DORAL, Fla. — Gov. Ron DeSantis announced Tuesday that Florida would end its primary statewide standardized test in schools after this year.
DeSantis says the Florida Standards Assessments, or FSA, will stop being given in Florida schools after the 2021-22 school year. He says the system will be replaced with "progress monitoring."
The details of the change weren't laid out, but DeSantis says the issue will be a "priority" in the upcoming legislative session.
The 2022-23 school year will be used as a "benchmark" to determine how children are assessed. After that, a new way of assessment will be put in place.
The new system may be similar to the optional "progress monitoring" tool provided to Florida schools during the 2020-21 school year.
"I call this V-Day," Education Commissioner Richard Corcoran said. Corcoran called the FSA "antiquated" and said that was made clear to the Florida Department of Education during the 2020-21 school year.
Last year, students weren't required to take state exams due to the coronavirus pandemic, when schools were virtual or hybrid learning. Corcoran said not having the last part of the school year taken up by the FSA actually helped students, as last year's progress monitoring showed.

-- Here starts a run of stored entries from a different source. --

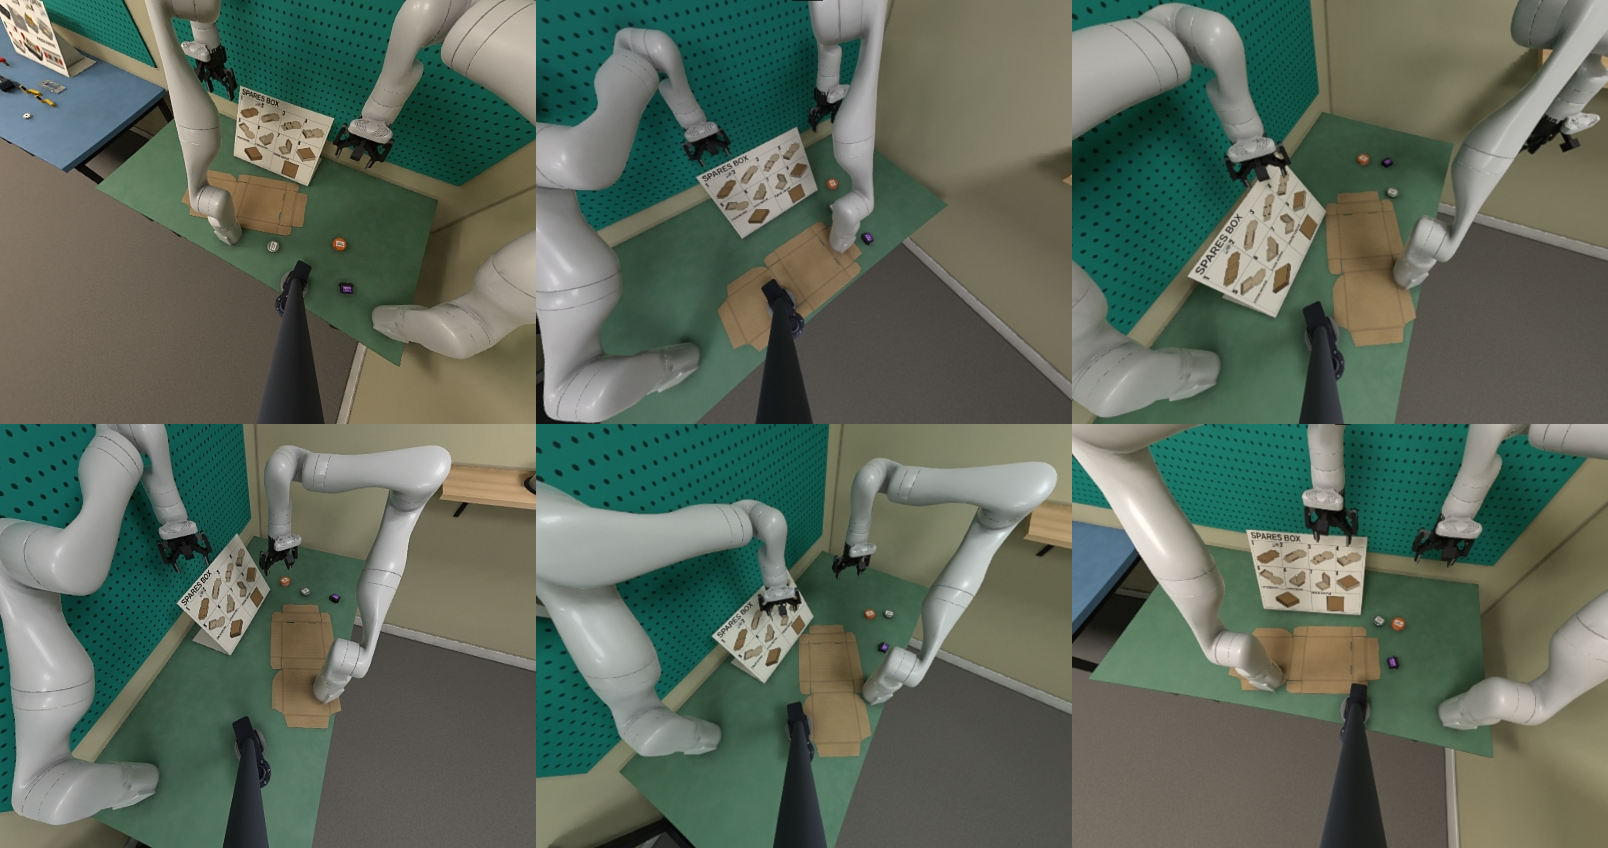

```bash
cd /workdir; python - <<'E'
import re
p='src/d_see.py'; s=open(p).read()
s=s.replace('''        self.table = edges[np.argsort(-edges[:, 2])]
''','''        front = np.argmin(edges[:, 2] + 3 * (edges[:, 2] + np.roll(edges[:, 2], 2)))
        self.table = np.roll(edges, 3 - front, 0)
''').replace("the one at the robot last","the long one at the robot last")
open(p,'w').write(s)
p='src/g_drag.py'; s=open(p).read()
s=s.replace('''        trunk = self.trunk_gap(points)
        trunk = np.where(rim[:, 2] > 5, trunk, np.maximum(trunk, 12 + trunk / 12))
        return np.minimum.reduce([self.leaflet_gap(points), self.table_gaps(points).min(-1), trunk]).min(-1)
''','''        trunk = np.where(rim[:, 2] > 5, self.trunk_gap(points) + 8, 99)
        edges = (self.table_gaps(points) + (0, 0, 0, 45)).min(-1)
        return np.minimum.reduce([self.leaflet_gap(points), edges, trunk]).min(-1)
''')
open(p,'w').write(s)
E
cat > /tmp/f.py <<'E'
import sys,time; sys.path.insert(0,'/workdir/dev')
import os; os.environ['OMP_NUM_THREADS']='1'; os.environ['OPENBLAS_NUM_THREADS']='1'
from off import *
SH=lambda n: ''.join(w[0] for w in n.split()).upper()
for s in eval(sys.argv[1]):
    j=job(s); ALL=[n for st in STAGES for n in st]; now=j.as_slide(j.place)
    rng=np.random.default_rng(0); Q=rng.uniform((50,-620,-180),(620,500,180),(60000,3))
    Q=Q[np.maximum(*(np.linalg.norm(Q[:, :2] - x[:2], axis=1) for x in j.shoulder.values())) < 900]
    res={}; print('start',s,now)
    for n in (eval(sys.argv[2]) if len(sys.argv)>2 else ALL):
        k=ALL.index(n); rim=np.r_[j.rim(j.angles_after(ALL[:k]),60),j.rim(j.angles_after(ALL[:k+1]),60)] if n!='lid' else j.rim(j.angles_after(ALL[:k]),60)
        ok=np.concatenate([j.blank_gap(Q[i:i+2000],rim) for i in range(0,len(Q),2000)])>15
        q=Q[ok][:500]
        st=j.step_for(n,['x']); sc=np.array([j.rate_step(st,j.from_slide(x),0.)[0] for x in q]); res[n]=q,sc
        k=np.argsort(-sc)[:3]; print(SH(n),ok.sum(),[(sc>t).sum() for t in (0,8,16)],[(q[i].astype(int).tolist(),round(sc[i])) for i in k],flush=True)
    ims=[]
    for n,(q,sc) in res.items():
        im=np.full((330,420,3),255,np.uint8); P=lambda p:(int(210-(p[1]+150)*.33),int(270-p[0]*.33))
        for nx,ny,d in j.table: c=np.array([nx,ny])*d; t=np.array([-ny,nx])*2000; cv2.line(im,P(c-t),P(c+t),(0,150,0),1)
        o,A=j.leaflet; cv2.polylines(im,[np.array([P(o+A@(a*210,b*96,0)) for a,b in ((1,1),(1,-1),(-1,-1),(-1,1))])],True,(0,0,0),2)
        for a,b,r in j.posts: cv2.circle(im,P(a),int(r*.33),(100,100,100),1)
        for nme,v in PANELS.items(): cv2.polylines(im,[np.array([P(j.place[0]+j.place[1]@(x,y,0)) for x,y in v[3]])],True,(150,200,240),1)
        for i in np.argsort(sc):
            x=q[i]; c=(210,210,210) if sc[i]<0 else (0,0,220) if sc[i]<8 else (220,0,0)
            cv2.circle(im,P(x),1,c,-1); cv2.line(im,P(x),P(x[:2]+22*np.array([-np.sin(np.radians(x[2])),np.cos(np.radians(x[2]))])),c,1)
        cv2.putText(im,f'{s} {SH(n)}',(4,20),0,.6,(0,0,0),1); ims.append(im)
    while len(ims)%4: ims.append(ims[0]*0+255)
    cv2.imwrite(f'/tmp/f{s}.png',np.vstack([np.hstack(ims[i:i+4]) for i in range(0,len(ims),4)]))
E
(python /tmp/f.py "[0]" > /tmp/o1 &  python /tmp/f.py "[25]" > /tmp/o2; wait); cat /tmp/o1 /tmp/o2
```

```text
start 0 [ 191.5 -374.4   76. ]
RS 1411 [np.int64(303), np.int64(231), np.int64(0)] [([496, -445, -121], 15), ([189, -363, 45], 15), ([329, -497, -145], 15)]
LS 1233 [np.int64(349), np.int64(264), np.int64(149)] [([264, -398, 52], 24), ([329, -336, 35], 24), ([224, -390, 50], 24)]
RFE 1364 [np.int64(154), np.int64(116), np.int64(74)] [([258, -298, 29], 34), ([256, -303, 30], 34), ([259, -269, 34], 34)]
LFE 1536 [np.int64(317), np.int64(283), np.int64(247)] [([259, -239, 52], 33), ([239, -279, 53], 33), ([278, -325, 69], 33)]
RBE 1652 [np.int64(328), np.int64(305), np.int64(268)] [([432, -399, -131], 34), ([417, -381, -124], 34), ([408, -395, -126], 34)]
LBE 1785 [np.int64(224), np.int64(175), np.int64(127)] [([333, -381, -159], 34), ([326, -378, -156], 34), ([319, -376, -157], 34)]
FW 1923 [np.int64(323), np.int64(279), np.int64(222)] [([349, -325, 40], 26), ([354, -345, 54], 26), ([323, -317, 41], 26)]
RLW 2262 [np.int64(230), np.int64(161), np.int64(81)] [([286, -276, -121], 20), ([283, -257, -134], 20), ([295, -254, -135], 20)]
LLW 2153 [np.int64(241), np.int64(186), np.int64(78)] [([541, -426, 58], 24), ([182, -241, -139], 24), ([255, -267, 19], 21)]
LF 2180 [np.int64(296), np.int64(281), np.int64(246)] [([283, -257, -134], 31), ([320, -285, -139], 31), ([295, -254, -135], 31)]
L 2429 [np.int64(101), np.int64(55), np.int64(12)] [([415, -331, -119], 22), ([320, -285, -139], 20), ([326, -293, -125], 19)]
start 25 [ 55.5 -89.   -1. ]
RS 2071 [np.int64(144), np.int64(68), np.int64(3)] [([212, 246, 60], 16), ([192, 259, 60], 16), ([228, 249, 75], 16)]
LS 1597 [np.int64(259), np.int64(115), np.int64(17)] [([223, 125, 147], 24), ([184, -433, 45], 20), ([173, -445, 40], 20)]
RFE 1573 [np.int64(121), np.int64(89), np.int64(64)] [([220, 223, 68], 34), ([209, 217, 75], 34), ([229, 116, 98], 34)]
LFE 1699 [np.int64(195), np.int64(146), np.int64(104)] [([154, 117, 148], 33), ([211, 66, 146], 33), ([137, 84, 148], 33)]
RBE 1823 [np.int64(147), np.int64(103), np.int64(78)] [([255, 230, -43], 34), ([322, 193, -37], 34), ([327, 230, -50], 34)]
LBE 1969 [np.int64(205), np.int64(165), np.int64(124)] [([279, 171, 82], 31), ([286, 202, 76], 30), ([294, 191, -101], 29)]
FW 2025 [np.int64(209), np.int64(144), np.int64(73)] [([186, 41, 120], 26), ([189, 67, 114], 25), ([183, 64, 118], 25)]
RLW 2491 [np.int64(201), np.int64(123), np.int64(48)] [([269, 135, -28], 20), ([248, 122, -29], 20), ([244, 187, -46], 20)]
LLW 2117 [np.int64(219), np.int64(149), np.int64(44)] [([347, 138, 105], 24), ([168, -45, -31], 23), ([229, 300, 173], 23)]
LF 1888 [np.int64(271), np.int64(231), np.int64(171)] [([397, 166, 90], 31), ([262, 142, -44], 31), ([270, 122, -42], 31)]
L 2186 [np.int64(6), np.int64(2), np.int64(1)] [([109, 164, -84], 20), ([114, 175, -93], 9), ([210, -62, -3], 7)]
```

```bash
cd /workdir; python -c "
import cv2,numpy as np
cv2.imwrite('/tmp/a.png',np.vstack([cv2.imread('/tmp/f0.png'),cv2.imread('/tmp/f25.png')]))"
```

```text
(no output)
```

In comparison, FSA results showed students who did take the test in 2021 scored worse in language arts and mathematics than those in 2019.
The Florida Education Association, the state's largest teachers union, says getting rid of the FSA is a "big win" for students and praised Corcoran and the FLDOE for the decision.
“We appreciate that Commissioner Corcoran and the Florida Department of Education are listening on this issue and are reducing the amount of standardized testing in Florida’s schools,” FEA President Andrew Spar said in a statement. “The FEA looks forward to continuing to work on how Florida assesses K-12 students and teachers, so we can get it right in the long term. This is a great opportunity to address how we can use progress monitoring assessments to best serve students."
DeSantis said, "This is moving Florida forward in a good way."
He also mentioned his initiative on vocational training that he signed in June, reiterating the idea that a four-year college education is not the only path to success, and in fact, often lands people thousands of dollars in debt without a job in their field.
"I think we've hit a sweet spot here with this one and there will be a lot of support for this," DeSantis said.
Corcoran said the change would save the state "millions" in testing fees.
“A student’s future shouldn’t hang on one high-stakes, make-or-break test, and one test shouldn’t dominate weeks that could otherwise be used for meaningful instruction,” Spar said. “We welcome today’s announcement as a sign that Florida is moving closer to a system that focuses on students’ growth instead of on high-stakes standardized tests.”
The FEA says it hopes this change will help reduce the state's "massive" teachers and staff shortages. It says nearly 9,000 jobs were vacant at the start of the school year.